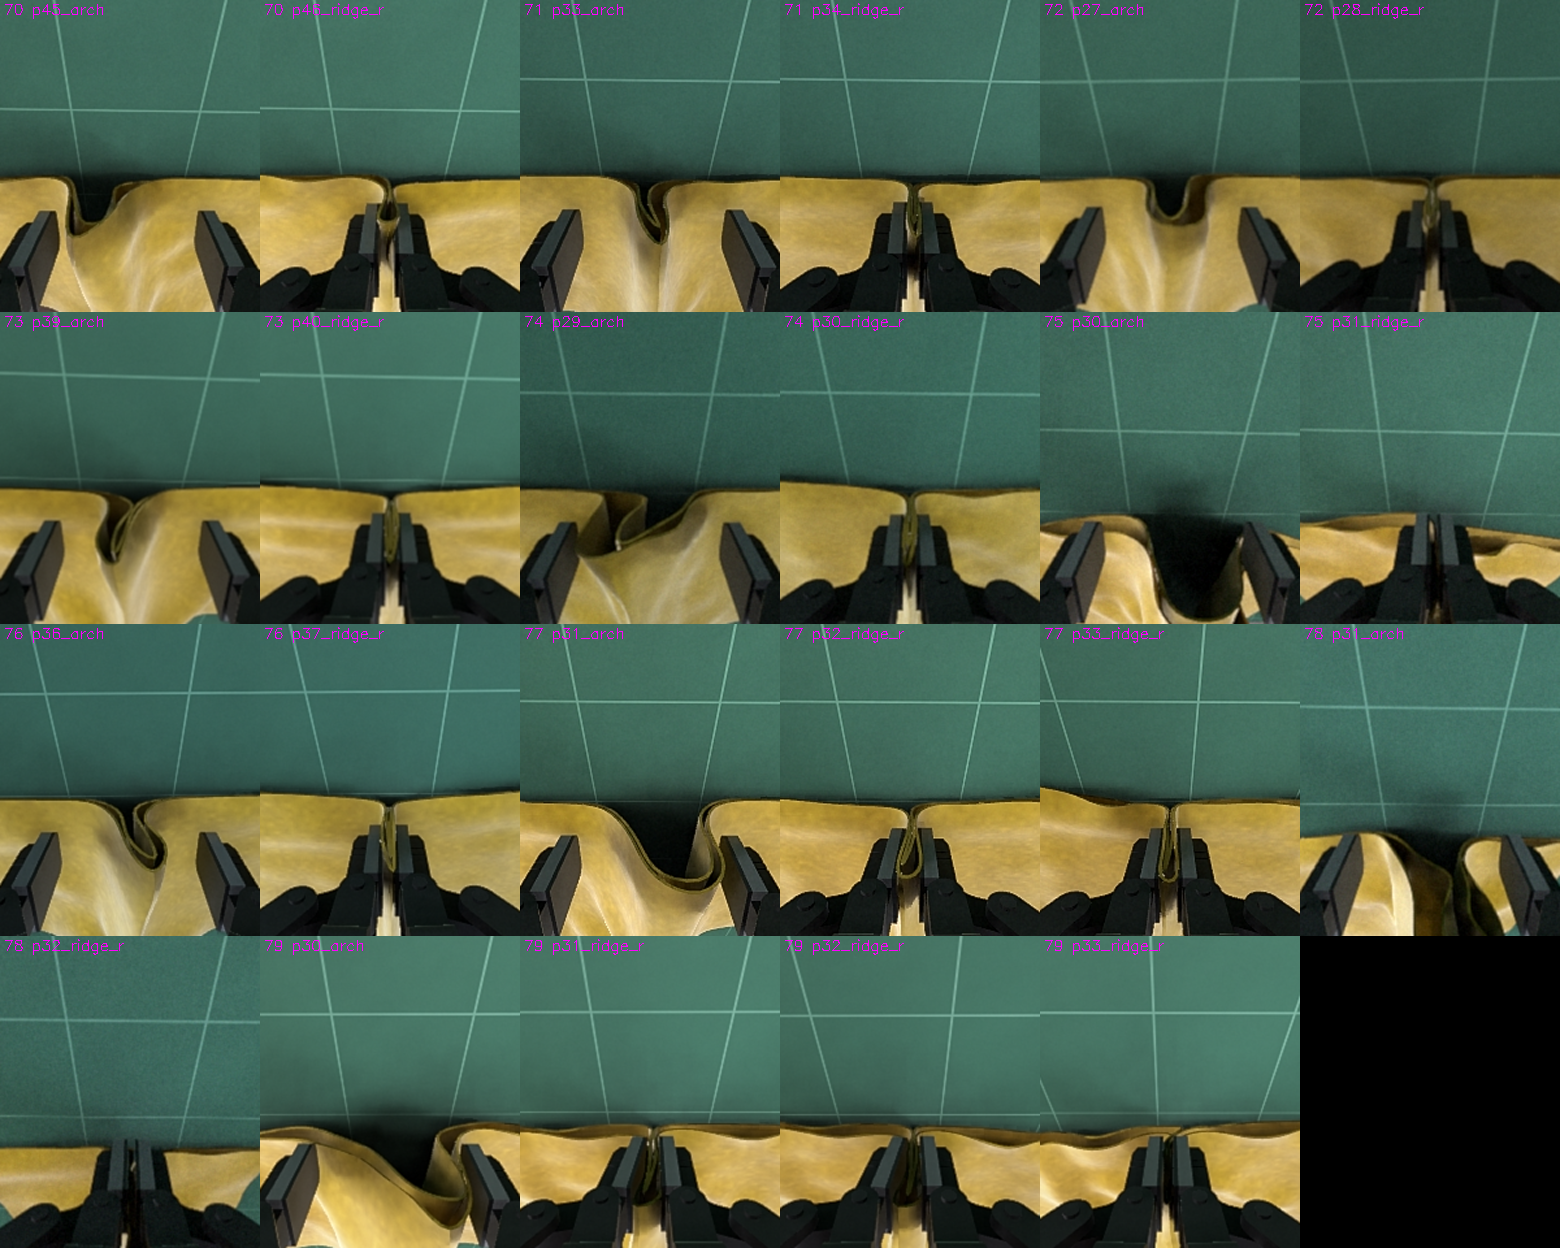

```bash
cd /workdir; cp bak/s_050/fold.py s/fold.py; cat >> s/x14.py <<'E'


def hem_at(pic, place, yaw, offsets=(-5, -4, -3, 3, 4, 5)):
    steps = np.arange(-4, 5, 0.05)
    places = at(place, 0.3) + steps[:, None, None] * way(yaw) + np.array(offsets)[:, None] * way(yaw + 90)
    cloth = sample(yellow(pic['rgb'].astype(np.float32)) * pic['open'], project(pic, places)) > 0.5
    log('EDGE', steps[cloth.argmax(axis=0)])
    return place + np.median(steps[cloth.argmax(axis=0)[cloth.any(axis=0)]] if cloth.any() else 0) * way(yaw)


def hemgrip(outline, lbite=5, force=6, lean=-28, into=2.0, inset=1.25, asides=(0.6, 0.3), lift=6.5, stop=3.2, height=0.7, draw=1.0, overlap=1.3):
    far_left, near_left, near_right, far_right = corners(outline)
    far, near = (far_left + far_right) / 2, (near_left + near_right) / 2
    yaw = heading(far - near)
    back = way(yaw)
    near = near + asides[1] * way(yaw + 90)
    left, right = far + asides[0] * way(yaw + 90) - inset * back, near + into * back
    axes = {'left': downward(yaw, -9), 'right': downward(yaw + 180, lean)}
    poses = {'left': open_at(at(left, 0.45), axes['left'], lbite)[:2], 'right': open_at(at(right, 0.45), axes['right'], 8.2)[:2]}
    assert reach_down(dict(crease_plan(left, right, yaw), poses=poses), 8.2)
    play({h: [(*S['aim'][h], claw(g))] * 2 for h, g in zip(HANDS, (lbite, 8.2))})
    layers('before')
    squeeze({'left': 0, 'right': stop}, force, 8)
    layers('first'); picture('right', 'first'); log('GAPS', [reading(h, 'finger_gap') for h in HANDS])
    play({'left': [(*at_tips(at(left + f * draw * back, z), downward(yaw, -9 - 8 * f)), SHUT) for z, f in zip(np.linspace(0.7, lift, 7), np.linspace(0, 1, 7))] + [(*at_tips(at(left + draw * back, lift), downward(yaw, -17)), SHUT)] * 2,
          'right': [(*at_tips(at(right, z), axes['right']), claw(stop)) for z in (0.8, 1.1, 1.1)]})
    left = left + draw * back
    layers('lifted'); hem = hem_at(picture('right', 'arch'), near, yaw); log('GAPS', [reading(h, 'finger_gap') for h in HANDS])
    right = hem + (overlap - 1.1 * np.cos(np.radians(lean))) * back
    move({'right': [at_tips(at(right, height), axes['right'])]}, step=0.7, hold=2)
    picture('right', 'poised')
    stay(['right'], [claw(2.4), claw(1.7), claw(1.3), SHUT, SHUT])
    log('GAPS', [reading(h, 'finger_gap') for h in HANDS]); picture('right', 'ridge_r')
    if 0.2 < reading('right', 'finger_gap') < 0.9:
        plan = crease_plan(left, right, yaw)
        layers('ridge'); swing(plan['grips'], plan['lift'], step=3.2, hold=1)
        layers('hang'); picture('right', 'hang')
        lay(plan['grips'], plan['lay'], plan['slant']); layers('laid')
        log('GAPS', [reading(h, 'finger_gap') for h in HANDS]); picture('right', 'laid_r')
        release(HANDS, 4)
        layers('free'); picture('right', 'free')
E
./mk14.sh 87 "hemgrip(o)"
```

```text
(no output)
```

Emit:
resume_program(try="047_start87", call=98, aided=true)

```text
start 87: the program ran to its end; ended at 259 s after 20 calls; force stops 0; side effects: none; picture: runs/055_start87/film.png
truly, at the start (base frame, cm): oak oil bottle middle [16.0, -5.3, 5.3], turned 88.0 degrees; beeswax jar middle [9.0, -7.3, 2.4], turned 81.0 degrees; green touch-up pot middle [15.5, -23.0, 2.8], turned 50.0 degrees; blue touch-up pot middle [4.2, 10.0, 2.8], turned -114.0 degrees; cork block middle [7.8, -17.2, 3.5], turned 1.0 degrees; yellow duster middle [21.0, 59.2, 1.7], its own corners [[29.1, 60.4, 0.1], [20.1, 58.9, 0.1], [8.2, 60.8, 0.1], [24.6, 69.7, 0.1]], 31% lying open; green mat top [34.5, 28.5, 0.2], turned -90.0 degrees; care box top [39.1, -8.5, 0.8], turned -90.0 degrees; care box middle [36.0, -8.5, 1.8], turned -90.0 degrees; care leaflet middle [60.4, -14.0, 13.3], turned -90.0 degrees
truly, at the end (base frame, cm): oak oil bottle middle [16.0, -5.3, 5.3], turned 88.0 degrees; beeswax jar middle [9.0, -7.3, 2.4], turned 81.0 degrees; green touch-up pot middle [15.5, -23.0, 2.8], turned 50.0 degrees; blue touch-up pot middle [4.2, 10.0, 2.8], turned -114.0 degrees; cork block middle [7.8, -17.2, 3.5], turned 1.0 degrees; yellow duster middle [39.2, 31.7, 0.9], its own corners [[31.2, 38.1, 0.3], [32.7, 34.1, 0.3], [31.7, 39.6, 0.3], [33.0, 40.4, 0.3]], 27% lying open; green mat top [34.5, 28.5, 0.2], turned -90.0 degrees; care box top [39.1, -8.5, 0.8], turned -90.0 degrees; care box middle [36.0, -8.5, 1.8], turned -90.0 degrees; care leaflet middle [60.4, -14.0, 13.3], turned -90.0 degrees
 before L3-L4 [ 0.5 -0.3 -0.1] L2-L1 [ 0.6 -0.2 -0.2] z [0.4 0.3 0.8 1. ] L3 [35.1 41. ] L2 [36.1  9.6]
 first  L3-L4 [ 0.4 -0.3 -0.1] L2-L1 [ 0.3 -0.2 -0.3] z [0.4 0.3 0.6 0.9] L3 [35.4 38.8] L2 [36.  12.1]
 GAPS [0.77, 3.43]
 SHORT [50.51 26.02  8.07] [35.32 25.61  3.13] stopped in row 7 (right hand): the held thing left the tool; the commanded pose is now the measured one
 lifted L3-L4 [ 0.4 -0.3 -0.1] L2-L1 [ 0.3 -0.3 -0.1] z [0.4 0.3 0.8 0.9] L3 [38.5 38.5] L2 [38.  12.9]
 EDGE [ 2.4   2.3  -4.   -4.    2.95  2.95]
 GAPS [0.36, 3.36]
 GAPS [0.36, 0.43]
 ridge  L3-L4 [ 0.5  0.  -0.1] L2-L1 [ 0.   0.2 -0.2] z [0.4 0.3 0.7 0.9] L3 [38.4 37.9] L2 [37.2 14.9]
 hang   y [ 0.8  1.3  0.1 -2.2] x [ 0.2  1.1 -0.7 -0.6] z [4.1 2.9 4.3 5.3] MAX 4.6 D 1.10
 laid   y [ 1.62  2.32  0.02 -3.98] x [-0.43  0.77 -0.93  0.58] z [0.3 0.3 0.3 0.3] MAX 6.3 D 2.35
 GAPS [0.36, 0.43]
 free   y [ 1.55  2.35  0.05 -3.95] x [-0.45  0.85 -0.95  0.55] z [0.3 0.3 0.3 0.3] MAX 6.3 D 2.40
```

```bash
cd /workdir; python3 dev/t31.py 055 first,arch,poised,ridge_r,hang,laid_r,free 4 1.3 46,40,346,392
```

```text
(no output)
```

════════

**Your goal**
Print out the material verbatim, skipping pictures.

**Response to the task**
```bash
cd /workdir; cp bak/s_050/fold.py s/fold.py; cat >> s/x14.py <<'E'


def hem_at(pic, place, yaw, offsets=(-5, -4, -3, 3, 4, 5)):
    steps = np.arange(-4, 5, 0.05)
    places = at(place, 0.3) + steps[:, None, None] * way(yaw) + np.array(offsets)[:, None] * way(yaw + 90)
    cloth = sample(yellow(pic['rgb'].astype(np.float32)) * pic['open'], project(pic, places)) > 0.5
    log('EDGE', steps[cloth.argmax(axis=0)])
    return place + np.median(steps[cloth.argmax(axis=0)[cloth.any(axis=0)]] if cloth.any() else 0) * way(yaw)


def hemgrip(outline, lbite=5, force=6, lean=-28, into=2.0, inset=1.25, asides=(0.6, 0.3), lift=6.5, stop=3.2, height=0.7, draw=1.0, overlap=1.3):
    far_left, near_left, near_right, far_right = corners(outline)
    far, near = (far_left + far_right) / 2, (near_left + near_right) / 2
    yaw = heading(far - near)
    back = way(yaw)
    near = near + asides[1] * way(yaw + 90)
    left, right = far + asides[0] * way(yaw + 90) - inset * back, near + into * back
    axes = {'left': downward(yaw, -9), 'right': downward(yaw + 180, lean)}
    poses = {'left': open_at(at(left, 0.45), axes['left'], lbite)[:2], 'right': open_at(at(right, 0.45), axes['right'], 8.2)[:2]}
    assert reach_down(dict(crease_plan(left, right, yaw), poses=poses), 8.2)
    play({h: [(*S['aim'][h], claw(g))] * 2 for h, g in zip(HANDS, (lbite, 8.2))})
    layers('before')
    squeeze({'left': 0, 'right': stop}, force, 8)
    layers('first'); picture('right', 'first'); log('GAPS', [reading(h, 'finger_gap') for h in HANDS])
    play({'left': [(*at_tips(at(left + f * draw * back, z), downward(yaw, -9 - 8 * f)), SHUT) for z, f in zip(np.linspace(0.7, lift, 7), np.linspace(0, 1, 7))] + [(*at_tips(at(left + draw * back, lift), downward(yaw, -17)), SHUT)] * 2,
          'right': [(*at_tips(at(right, z), axes['right']), claw(stop)) for z in (0.8, 1.1, 1.1)]})
    left = left + draw * back
    layers('lifted'); hem = hem_at(picture('right', 'arch'), near, yaw); log('GAPS', [reading(h, 'finger_gap') for h in HANDS])
    right = hem + (overlap - 1.1 * np.cos(np.radians(lean))) * back
    move({'right': [at_tips(at(right, height), axes['right'])]}, step=0.7, hold=2)
    picture('right', 'poised')
    stay(['right'], [claw(2.4), claw(1.7), claw(1.3), SHUT, SHUT])
    log('GAPS', [reading(h, 'finger_gap') for h in HANDS]); picture('right', 'ridge_r')
    if 0.2 < reading('right', 'finger_gap') < 0.9:
        plan = crease_plan(left, right, yaw)
        layers('ridge'); swing(plan['grips'], plan['lift'], step=3.2, hold=1)
        layers('hang'); picture('right', 'hang')
        lay(plan['grips'], plan['lay'], plan['slant']); layers('laid')
        log('GAPS', [reading(h, 'finger_gap') for h in HANDS]); picture('right', 'laid_r')
        release(HANDS, 4)
        layers('free'); picture('right', 'free')
E
./mk14.sh 87 "hemgrip(o)"
```

```text
(no output)
```

Emit:
resume_program(try="047_start87", call=98, aided=true)

```text
start 87: the program ran to its end; ended at 259 s after 20 calls; force stops 0; side effects: none; picture: runs/055_start87/film.png
truly, at the start (base frame, cm): oak oil bottle middle [16.0, -5.3, 5.3], turned 88.0 degrees; beeswax jar middle [9.0, -7.3, 2.4], turned 81.0 degrees; green touch-up pot middle [15.5, -23.0, 2.8], turned 50.0 degrees; blue touch-up pot middle [4.2, 10.0, 2.8], turned -114.0 degrees; cork block middle [7.8, -17.2, 3.5], turned 1.0 degrees; yellow duster middle [21.0, 59.2, 1.7], its own corners [[29.1, 60.4, 0.1], [20.1, 58.9, 0.1], [8.2, 60.8, 0.1], [24.6, 69.7, 0.1]], 31% lying open; green mat top [34.5, 28.5, 0.2], turned -90.0 degrees; care box top [39.1, -8.5, 0.8], turned -90.0 degrees; care box middle [36.0, -8.5, 1.8], turned -90.0 degrees; care leaflet middle [60.4, -14.0, 13.3], turned -90.0 degrees
truly, at the end (base frame, cm): oak oil bottle middle [16.0, -5.3, 5.3], turned 88.0 degrees; beeswax jar middle [9.0, -7.3, 2.4], turned 81.0 degrees; green touch-up pot middle [15.5, -23.0, 2.8], turned 50.0 degrees; blue touch-up pot middle [4.2, 10.0, 2.8], turned -114.0 degrees; cork block middle [7.8, -17.2, 3.5], turned 1.0 degrees; yellow duster middle [39.2, 31.7, 0.9], its own corners [[31.2, 38.1, 0.3], [32.7, 34.1, 0.3], [31.7, 39.6, 0.3], [33.0, 40.4, 0.3]], 27% lying open; green mat top [34.5, 28.5, 0.2], turned -90.0 degrees; care box top [39.1, -8.5, 0.8], turned -90.0 degrees; care box middle [36.0, -8.5, 1.8], turned -90.0 degrees; care leaflet middle [60.4, -14.0, 13.3], turned -90.0 degrees
 before L3-L4 [ 0.5 -0.3 -0.1] L2-L1 [ 0.6 -0.2 -0.2] z [0.4 0.3 0.8 1. ] L3 [35.1 41. ] L2 [36.1  9.6]
 first  L3-L4 [ 0.4 -0.3 -0.1] L2-L1 [ 0.3 -0.2 -0.3] z [0.4 0.3 0.6 0.9] L3 [35.4 38.8] L2 [36.  12.1]
 GAPS [0.77, 3.43]
 SHORT [50.51 26.02  8.07] [35.32 25.61  3.13] stopped in row 7 (right hand): the held thing left the tool; the commanded pose is now the measured one
 lifted L3-L4 [ 0.4 -0.3 -0.1] L2-L1 [ 0.3 -0.3 -0.1] z [0.4 0.3 0.8 0.9] L3 [38.5 38.5] L2 [38.  12.9]
 EDGE [ 2.4   2.3  -4.   -4.    2.95  2.95]
 GAPS [0.36, 3.36]
 GAPS [0.36, 0.43]
 ridge  L3-L4 [ 0.5  0.  -0.1] L2-L1 [ 0.   0.2 -0.2] z [0.4 0.3 0.7 0.9] L3 [38.4 37.9] L2 [37.2 14.9]
 hang   y [ 0.8  1.3  0.1 -2.2] x [ 0.2  1.1 -0.7 -0.6] z [4.1 2.9 4.3 5.3] MAX 4.6 D 1.10
 laid   y [ 1.62  2.32  0.02 -3.98] x [-0.43  0.77 -0.93  0.58] z [0.3 0.3 0.3 0.3] MAX 6.3 D 2.35
 GAPS [0.36, 0.43]
 free   y [ 1.55  2.35  0.05 -3.95] x [-0.45  0.85 -0.95  0.55] z [0.3 0.3 0.3 0.3] MAX 6.3 D 2.40
```

```bash
cd /workdir; python3 dev/t31.py 055 first,arch,poised,ridge_r,hang,laid_r,free 4 1.3 46,40,346,392
```

```text
(no output)
```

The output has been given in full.